A 2011 LA Times story found smaller shrines in Highland Park and Echo Park—on top of stairs, in alleys, in vacant lots. There’s one in the Buena Clinton neighborhood of Garden Grove, housed in a small niche with faux-adobe shingles to befit OC’s Spanish Revival obsession, and another in a former trash compartment space at a Santa Ana apartment complex. Even the city’s rapidly gentrifying downtown has a tiled Guadalupe just next to uber-hip restaurant Playground.
The incongruity of the holy among the secular in Southern California has piqued pundits going back to Cary McWilliams, and our Guadalupe shrines get the same scrutiny.

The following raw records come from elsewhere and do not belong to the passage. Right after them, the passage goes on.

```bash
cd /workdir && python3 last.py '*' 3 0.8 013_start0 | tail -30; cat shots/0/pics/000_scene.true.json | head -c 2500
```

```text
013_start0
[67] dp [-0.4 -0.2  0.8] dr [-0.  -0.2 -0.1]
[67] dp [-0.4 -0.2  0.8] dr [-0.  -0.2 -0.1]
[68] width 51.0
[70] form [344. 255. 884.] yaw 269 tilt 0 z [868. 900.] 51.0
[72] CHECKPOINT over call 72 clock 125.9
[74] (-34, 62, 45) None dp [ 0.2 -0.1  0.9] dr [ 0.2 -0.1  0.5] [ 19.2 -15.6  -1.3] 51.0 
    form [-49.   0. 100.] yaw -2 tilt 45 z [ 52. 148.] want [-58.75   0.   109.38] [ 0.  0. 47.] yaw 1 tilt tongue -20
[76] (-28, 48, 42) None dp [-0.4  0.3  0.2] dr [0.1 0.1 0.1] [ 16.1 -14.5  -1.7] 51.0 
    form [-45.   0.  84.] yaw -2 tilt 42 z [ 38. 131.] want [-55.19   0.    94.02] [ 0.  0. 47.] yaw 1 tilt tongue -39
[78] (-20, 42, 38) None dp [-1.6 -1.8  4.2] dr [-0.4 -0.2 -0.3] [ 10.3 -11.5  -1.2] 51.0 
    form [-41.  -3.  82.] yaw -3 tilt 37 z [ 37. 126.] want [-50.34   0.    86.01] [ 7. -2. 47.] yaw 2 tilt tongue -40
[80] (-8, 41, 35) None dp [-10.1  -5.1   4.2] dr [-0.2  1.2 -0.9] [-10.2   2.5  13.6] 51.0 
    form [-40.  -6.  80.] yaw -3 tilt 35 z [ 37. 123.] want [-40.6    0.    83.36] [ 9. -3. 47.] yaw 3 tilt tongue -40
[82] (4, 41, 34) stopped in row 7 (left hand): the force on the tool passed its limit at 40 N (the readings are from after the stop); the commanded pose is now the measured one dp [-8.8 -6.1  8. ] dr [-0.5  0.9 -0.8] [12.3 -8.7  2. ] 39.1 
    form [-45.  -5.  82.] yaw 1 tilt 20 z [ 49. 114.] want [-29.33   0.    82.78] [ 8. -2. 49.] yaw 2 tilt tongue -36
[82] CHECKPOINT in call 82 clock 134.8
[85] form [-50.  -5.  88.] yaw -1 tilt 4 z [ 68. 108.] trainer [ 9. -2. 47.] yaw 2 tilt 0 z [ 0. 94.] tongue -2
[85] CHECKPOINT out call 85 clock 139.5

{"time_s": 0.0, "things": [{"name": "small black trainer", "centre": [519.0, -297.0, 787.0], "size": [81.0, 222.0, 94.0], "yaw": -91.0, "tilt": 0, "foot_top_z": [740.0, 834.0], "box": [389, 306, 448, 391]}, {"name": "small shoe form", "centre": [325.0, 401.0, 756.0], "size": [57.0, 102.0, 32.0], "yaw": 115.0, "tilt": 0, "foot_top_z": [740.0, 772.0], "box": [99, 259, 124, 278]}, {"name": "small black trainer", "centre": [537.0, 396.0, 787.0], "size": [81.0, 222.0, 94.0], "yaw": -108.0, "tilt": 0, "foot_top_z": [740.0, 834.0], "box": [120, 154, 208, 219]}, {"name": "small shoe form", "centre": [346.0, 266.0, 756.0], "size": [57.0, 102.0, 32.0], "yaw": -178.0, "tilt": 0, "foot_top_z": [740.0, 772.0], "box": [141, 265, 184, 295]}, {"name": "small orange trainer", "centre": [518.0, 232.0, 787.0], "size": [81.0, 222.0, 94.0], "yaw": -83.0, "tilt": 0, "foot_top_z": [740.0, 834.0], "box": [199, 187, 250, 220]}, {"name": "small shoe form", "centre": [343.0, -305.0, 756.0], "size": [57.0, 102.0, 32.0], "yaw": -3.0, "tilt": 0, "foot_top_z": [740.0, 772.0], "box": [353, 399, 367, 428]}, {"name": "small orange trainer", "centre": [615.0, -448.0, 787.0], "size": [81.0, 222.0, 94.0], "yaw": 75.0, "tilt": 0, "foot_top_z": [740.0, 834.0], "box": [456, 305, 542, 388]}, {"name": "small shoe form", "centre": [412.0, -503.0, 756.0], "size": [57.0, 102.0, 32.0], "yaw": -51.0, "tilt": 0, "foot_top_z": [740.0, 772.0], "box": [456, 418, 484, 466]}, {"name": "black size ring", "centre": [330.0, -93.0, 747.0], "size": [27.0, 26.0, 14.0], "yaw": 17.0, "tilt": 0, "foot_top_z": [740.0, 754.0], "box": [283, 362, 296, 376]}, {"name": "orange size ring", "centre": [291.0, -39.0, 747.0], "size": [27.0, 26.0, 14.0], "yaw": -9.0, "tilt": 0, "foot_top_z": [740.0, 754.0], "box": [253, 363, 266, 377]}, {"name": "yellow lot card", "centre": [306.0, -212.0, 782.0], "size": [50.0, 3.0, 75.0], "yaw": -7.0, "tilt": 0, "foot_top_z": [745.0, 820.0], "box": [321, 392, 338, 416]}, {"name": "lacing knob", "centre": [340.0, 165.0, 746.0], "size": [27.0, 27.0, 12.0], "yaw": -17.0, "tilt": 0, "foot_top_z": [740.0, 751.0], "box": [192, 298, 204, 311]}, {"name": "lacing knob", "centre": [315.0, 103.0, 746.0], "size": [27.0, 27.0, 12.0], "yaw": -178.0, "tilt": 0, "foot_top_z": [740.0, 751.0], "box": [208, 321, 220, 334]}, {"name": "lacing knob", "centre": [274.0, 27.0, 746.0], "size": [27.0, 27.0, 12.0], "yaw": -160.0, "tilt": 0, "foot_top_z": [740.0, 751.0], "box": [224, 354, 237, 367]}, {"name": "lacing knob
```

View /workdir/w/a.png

“Where else, other than in Los Angeles, can you find a sacred parking lot?” sneer the authors of the high school textbook, The Human Mosaic: A Cultural Approach to Human Geography, in discussing Self Help’s old Guadalupe shrine. But that’s their beauty. They are unsanctioned, and therefore more meaningful expressions of faith than what the Catholic Church offers. Besides, that’s how Guadalupe wants it.
Her power was in revealing herself not to the powerful but to the unwashed masses. Quinones sums up her appeal best at the end of his book. “Though she may not be as present as in the past,” he concludes, “patiently, quietly, she smiles down on us … still there when we need her.”